COLUMN:Not televising Moussaoui trial the right decision

Blaine Moyle

On Friday, U.S. District Judge Leonie Brinkema made the decision to keep the ban on photographing and broadcasting federal criminal proceedings. His ruling came after a much disputed debate over the rights and the media and the public to view the courtroom proceedings of Zacarias Moussaoui, the only man charged in the Sept. 11 attacks.

C-SPAN and Court TV challenged the ban on the grounds that it was unconstitutional to not allow the press free access to the trial, claiming this right outweighed any sort of security to the witnesses or jurors.

Once again, the Constitution has been drug out of its glass case to be used and abused, although this time it’s all for the ratings.

It’s interesting that these two haven’t challenged the ban before now, if it was always in the best interests of the public to view federal cases, as they argue.

This attempt to repeal the ban is little more than an attempt to try and boost ratings higher than the O.J. Simpson trial. It’s more than a safe bet that a large portion of the country would tune in every day to see the “justice done” and the death penalty imposed.

Court TV and C-SPAN also requested the lifting of the ban to help ensure a “fair trial.” Of course the judge, jury and people present wouldn’t make sure of that, but the home audience could act as watchdog for any sneaky antics being pulled by the prosecution.This is just another step by certain areas of the media to run up their numbers by sensationalizing an event that has affected so many.

Transcripts from each day are going to be posted on the Internet. Newspaper reporters are going to be present to watch and record what they see. There will be a wealth of information for us to gobble up, just not a live feed from inside the courtroom.

I say forget the trial. Let’s give the public what they really want. Let’s skip straight to the execution; that’s what everyone is really interested after all – seeing vengeance . er . justice done.

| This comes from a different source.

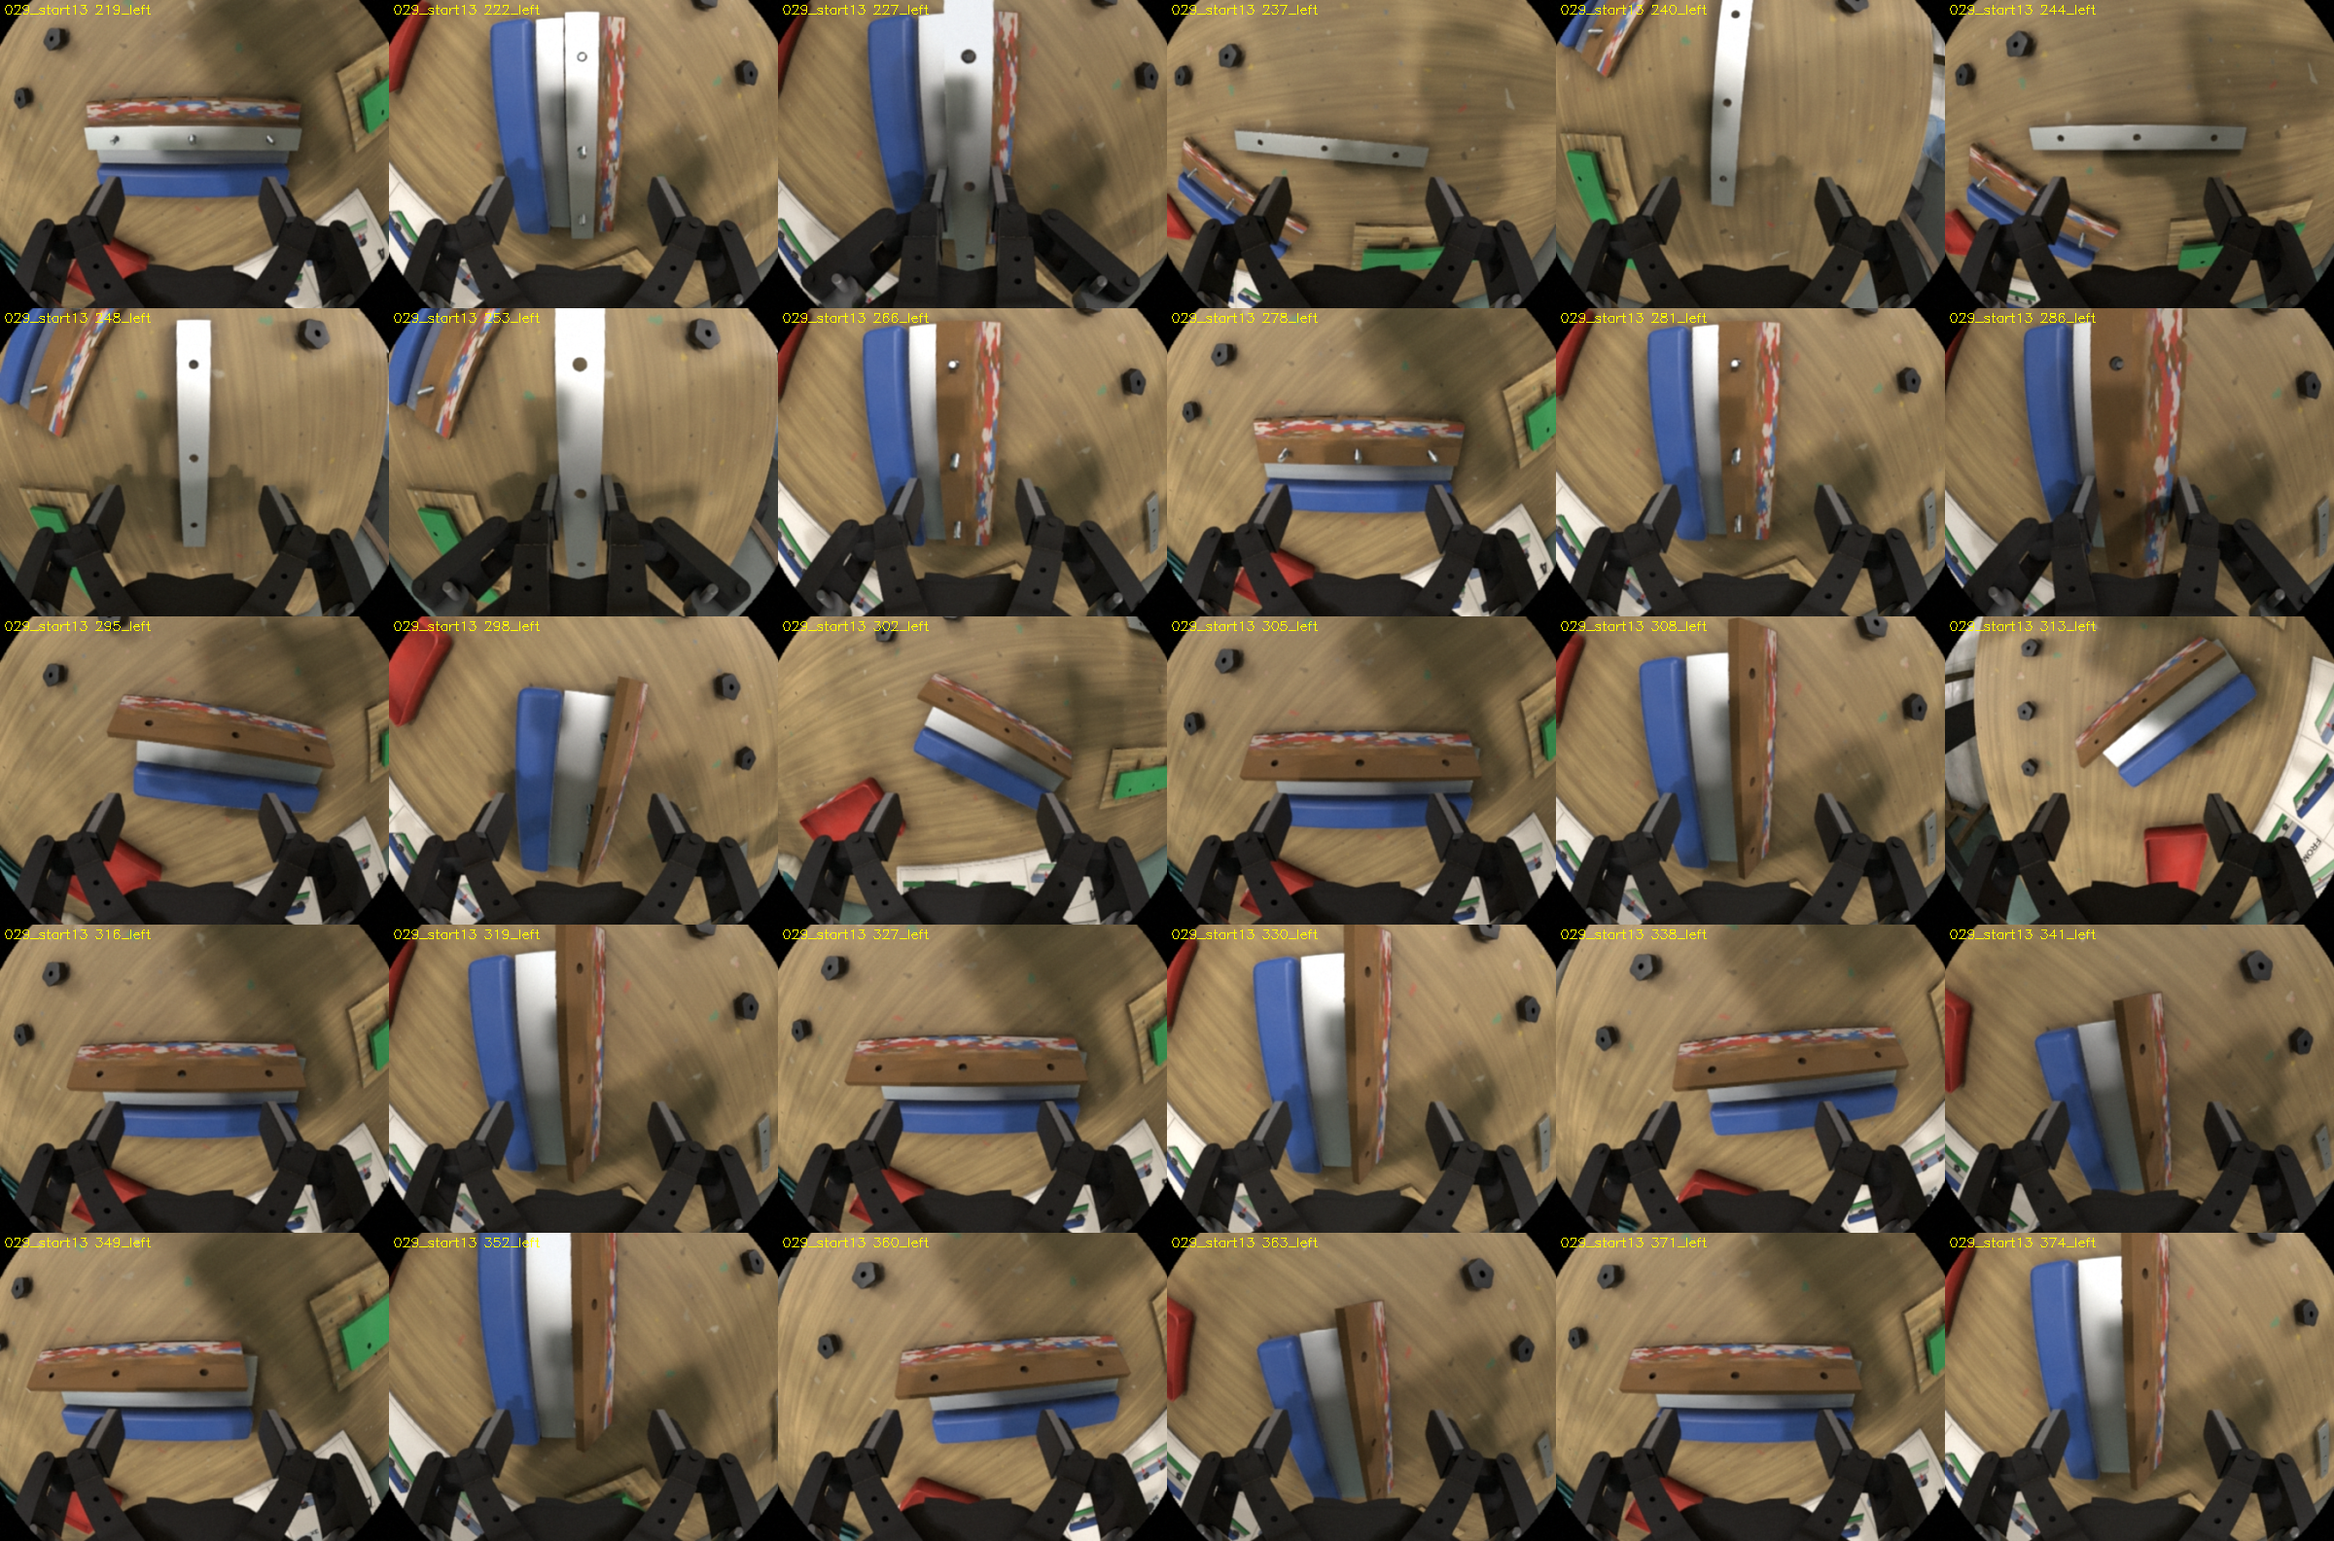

Regular cable just won’t do. After all, with so many out for blood, it would be a missed opportunity if the government didn’t find a way to cash in, and the quickest way to do that is on Pay-Per-View.

Now we can satisfy both political parties. Using the money from the event and channel it into Social Security, or any other programs that are slowly running themselves dry.

I’m all for the death penalty, but if I’m paying $39.95 I’m gonna want my money’s worth.

As desensitized as the public is, though, something new will have to be thought up. Current forms of capital punishment don’t last long enough, aren’t painful enough or are just downright boring; something much like “The Running Man” is only a short step away.

There will be those who say criminals have the freedom from cruel and unusual punishment. This is easily resolved. The death penalty has already been used often enough that we have set the bar that it isn’t a cruel punishment.

At first this may seem unusual, but once we have decided on this course of action, there really isn’t anything unusual about it. So it all works out as far as the constitution is concerned.

It may seem a bit over the top, but is it really that hard to imagine? Two television channels dedicated to bringing the real world into our lives ignore the possible harm they could do by making witnesses targets.

We should all be glad Judge Brinkema valued the lives of witnesses over the entertainment of the public. We can all be rest assured that justice will be done though the normal channels and not tried over the boob tube.

Blaine Moyle is a senior in English and secondary education from Des Moines.